銅版画家の山本容子さんの展覧会が、京丹後市の『森の中の家 安野光雅館』で開催されている。深い森の中、光のきれいな美術館は、『プラテーロとわたし』の世界観そのもの。オープニングイベント『プラテーロとわたし』のコンサートの様子を取材した。
美術館「森の中の家 安野光雅館」
この森を歩いていたら、プラテーロに出会えるかもしれないわね!
「このミュージアム、木の壁や床に囲まれて、プラテーロが幸せそうに見えるわ(笑)」
『プロテーロとわたし』
ヒメネスの傑作詩集。テデスコが詩に捧げた音楽にもインスパイアされて山本さんが銅版画を制作。詩の世界が豊かに広がる。(理論社)
「詩と音楽と絵が三位一体となって」(山本)
ここは『和久傳ノ森』。京都・京丹後市の一画に、およそ3万本の樹木が生い茂る広大な森がある。中には美術館や食品工房、レストランなどが点在する、美しい場所だ。
その美術館『森の中の家 安野光雅館』では9月4日まで『山本容子銅版画展』が開催されている。6月某日、オープニングイベントとして『プラテーロとわたし』のコンサートが開かれた。
「ちょっと説明するとね、今から約100年前、スペインのヒメネスという詩人が若いころに都会で心を病んでしまって、故郷の村に戻るわけ。彼は毎日、ロバのプラテーロにまたがって散歩して〝今日は寒いね〟とか、自分に問いかけるようにロバに話しかけながら、少しずつ回復していく。そのときのことをつづった138篇の散文詩が『プラテーロとわたし』なんです。その後テデスコという作曲家がその中の28篇に、ギターと朗読のための曲をつけたの。
で、数年前にメゾソプラノ歌手の波多野睦美さんが詩を翻訳して朗読し、ギターの大萩康司さんが演奏して、そこに私も絵を描いて。ですから『プラテーロとわたし』は詩と音楽と絵が三位一体。見て、聞いてくださるかたはいつのまにか、ヒメネスのように自身と対話している。だから日本各地で、いろんな形式でこの展示はしていますけれど、リピーターがすごく多いんです。何度でも、自分を見つけにきてくださるのね」
京丹後市は、京都の端っこ。遠方ではあるけれど、日本各地からファンが駆けつけている。
「確かに遠いけど、それも価値だと思うんです。近くで便利なものを楽しむのもいいけれど、時間をかけて覚悟をもって移動する、その道程が旅の醍醐味でしょ? それにここは、食べ物もおいしいし(笑)」
そろそろ開演時間。石のアプローチをたどり、黒い杉板に包まれた美術館に一歩足を踏み入れると、そこには一転、光あふれる空間が広がる。

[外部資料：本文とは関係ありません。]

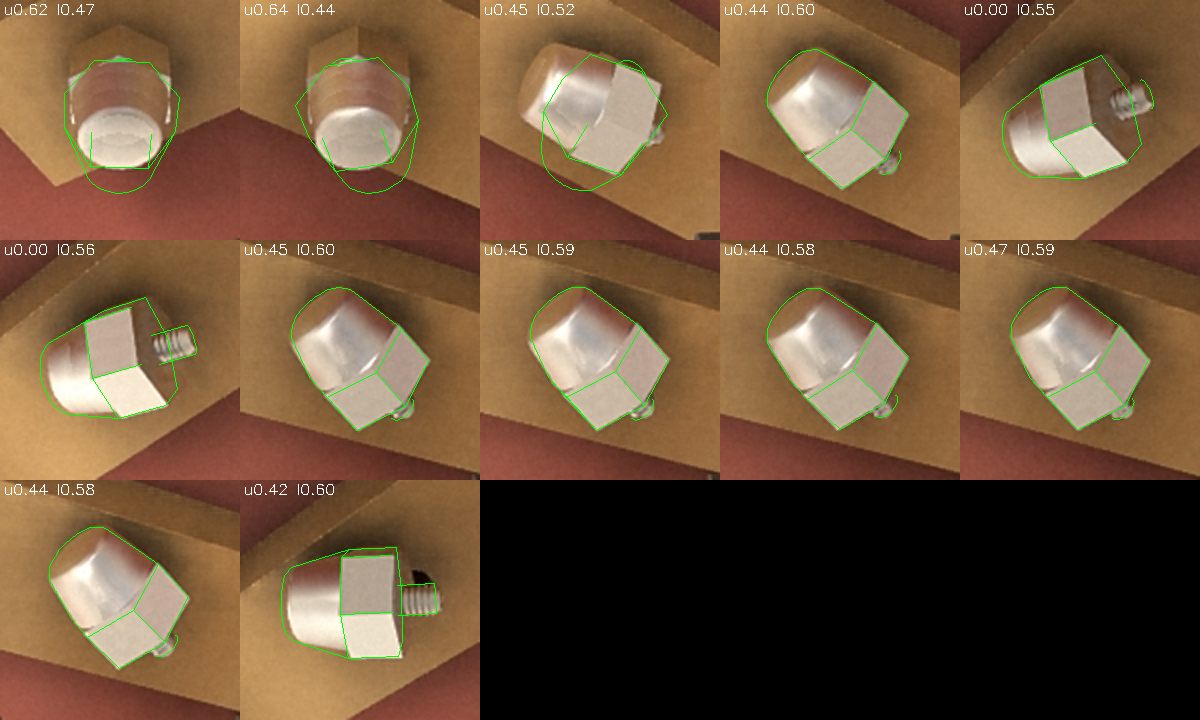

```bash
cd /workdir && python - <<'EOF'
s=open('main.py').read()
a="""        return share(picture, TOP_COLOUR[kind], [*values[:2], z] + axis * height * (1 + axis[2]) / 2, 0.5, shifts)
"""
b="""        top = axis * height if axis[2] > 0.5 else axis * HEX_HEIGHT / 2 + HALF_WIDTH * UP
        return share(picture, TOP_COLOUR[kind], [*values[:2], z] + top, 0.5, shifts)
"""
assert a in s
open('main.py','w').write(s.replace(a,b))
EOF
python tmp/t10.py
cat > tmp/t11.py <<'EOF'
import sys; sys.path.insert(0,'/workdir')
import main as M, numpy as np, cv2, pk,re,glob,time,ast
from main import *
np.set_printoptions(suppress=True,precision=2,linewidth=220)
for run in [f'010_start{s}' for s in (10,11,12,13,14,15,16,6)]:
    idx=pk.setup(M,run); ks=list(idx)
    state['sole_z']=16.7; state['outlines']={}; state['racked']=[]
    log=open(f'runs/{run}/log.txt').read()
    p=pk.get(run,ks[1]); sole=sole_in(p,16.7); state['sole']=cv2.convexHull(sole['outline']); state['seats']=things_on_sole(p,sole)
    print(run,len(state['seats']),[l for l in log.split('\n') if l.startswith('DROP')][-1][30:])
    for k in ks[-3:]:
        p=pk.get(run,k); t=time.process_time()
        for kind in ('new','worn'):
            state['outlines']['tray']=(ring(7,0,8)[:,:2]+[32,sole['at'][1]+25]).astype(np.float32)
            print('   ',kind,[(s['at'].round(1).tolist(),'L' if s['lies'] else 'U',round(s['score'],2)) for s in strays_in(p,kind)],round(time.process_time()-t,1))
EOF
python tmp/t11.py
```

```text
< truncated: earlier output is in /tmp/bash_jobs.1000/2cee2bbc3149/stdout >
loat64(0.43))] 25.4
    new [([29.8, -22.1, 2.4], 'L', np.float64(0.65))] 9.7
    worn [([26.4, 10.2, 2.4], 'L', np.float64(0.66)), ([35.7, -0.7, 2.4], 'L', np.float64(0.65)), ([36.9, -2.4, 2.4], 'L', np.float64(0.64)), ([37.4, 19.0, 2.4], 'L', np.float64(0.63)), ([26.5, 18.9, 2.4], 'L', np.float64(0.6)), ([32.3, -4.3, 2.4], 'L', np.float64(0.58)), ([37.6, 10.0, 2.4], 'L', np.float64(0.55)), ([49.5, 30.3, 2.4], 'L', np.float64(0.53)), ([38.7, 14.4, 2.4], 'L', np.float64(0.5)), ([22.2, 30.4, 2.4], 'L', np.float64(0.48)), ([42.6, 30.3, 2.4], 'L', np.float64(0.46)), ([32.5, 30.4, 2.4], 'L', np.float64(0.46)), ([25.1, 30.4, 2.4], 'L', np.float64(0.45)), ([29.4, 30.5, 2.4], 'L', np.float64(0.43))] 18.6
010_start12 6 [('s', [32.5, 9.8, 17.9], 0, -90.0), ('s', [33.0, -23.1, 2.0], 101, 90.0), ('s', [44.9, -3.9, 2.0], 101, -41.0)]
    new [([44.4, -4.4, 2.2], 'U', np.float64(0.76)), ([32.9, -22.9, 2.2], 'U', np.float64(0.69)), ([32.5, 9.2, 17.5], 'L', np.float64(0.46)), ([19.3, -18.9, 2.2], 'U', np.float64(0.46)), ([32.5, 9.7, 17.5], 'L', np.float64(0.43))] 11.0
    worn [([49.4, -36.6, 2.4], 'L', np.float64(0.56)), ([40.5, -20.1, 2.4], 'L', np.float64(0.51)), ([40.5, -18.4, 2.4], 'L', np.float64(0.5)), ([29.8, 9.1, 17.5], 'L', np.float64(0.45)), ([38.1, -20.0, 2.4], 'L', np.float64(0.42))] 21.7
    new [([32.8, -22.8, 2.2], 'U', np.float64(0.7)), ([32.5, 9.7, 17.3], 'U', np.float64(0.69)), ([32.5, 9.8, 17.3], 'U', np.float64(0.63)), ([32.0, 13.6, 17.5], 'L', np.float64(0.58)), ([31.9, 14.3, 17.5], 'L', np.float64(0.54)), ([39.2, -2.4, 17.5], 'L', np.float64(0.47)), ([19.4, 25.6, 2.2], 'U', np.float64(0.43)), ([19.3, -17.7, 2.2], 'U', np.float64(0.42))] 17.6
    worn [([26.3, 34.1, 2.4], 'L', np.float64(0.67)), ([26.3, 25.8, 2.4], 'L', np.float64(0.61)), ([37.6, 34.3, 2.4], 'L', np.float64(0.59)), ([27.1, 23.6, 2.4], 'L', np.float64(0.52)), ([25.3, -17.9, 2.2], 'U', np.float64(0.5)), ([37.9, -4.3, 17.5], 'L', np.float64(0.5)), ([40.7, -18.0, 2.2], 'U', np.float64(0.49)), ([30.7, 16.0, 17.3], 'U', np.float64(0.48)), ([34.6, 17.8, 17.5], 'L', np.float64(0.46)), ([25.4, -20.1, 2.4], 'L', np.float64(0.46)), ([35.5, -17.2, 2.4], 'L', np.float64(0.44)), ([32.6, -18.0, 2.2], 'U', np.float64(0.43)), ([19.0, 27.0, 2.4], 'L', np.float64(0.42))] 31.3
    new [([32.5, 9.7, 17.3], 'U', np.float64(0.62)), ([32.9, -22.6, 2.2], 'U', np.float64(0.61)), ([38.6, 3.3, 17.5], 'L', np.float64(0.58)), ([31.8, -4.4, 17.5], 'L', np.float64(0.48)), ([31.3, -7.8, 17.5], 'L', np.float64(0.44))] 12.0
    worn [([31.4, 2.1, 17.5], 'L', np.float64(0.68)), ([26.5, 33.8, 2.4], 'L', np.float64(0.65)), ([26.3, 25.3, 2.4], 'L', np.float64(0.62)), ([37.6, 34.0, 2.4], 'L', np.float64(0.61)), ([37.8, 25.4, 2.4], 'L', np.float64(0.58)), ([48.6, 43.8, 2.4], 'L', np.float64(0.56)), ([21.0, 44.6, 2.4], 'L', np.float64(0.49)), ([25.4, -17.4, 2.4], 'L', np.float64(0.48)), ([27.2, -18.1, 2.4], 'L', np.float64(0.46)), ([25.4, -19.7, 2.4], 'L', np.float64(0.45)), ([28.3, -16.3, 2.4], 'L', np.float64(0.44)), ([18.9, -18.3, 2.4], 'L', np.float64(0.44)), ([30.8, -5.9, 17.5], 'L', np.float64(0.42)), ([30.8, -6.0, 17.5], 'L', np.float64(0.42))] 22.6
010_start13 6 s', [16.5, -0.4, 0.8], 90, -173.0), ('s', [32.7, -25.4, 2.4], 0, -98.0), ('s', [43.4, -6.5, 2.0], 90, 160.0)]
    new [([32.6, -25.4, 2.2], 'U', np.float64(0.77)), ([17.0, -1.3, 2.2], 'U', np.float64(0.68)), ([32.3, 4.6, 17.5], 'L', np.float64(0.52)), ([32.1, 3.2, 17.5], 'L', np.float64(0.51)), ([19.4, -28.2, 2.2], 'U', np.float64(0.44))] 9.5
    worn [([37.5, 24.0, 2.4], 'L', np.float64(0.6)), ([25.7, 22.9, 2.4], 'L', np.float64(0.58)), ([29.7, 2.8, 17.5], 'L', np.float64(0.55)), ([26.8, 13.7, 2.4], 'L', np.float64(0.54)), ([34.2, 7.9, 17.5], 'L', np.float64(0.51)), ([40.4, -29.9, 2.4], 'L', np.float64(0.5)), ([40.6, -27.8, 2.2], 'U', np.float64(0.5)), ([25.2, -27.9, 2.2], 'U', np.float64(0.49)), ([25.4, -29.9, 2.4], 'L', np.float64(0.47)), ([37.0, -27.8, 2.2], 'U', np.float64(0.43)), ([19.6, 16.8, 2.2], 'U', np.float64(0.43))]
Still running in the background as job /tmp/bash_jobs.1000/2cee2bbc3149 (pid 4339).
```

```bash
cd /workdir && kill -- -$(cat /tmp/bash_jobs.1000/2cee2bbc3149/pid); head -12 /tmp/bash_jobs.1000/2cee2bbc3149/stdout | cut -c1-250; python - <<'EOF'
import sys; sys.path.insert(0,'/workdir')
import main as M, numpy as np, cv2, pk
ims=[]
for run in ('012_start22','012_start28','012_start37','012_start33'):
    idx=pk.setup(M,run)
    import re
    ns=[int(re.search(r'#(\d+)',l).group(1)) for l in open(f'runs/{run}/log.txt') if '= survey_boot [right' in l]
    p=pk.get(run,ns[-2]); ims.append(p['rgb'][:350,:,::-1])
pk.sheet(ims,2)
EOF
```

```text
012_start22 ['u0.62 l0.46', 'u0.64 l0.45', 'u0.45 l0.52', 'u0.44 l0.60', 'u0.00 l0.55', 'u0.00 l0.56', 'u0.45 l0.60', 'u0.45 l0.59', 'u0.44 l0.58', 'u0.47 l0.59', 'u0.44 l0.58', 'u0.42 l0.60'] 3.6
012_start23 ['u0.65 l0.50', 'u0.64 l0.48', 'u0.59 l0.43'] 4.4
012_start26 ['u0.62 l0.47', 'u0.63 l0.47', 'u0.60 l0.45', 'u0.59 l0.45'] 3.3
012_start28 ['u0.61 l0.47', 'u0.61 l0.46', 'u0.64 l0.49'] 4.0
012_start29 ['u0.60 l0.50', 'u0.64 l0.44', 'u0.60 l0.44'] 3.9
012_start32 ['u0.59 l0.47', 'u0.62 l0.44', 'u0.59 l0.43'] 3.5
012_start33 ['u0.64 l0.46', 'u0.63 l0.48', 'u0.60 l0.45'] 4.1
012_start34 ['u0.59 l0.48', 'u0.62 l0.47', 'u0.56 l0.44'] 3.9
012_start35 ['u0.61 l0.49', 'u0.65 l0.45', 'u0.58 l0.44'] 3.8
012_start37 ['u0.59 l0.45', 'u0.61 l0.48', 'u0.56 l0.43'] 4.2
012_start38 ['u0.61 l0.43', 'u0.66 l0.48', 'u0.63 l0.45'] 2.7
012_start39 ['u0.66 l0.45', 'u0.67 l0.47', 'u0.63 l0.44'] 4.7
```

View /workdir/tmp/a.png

「さっきリハーサルを聴いてみたら、ここはすごく音の響きがいいんです。使っている木材が堅くて、吹き抜けのホールも大きすぎず小さすぎず、そのおかげらしいの」
観客を魅了して、コンサートは無事終了。拍手はいつまでも続いた。
作曲家テデスコが『プラテーロとわたし』につけた朗読用の音楽には、すべての言葉に音階がつけられている。波多野睦美さんの朗読は音楽のように静かに流れ、詩の一句一句がしみ込んでくる。そしてギター曲は風やせせらぎの音などの情景描写も含め、弾き手にとってはかなりの難曲。大萩康司さんの弾く音楽は、観客を一気にスペインの海沿いの村に連れていってくれた。
展覧会情報
『特別展 山本容子銅版画展 詩画集 プラテーロとわたし』
森の中の家 安野光雅館
~9/4
9:30~17:00(最終入場は16:30)
休館日:火曜(祝祭日の場合は翌日休館)
観覧料/当日一般¥1,000
Information
和久傳ノ森
京都の料亭『和久傳』が京丹後市に作った施設。9000坪の敷地内には56種30000本の樹木が勢いよく育つ。美術館『森の中の家 安野光雅館』、レストラン『工房レストラン wakuden MORI』のほかに、防塵設備の整った食品工房、農業倉庫、米蔵や果樹園、山椒や桑の畑も。長い石段を上る見晴らしの丘からは、京丹後ののどかな風景が見渡せる。
DATA
京都府京丹後市久美浜町谷764
☎0772・84・9901
※鉄道利用の場合、京都丹後鉄道久美浜駅、峰山駅から丹海バス久美浜線「谷工業団地前」下車、徒歩5分。タクシーの場合は、京都丹後鉄道久美浜駅から約15分、JR豊岡駅から約35分。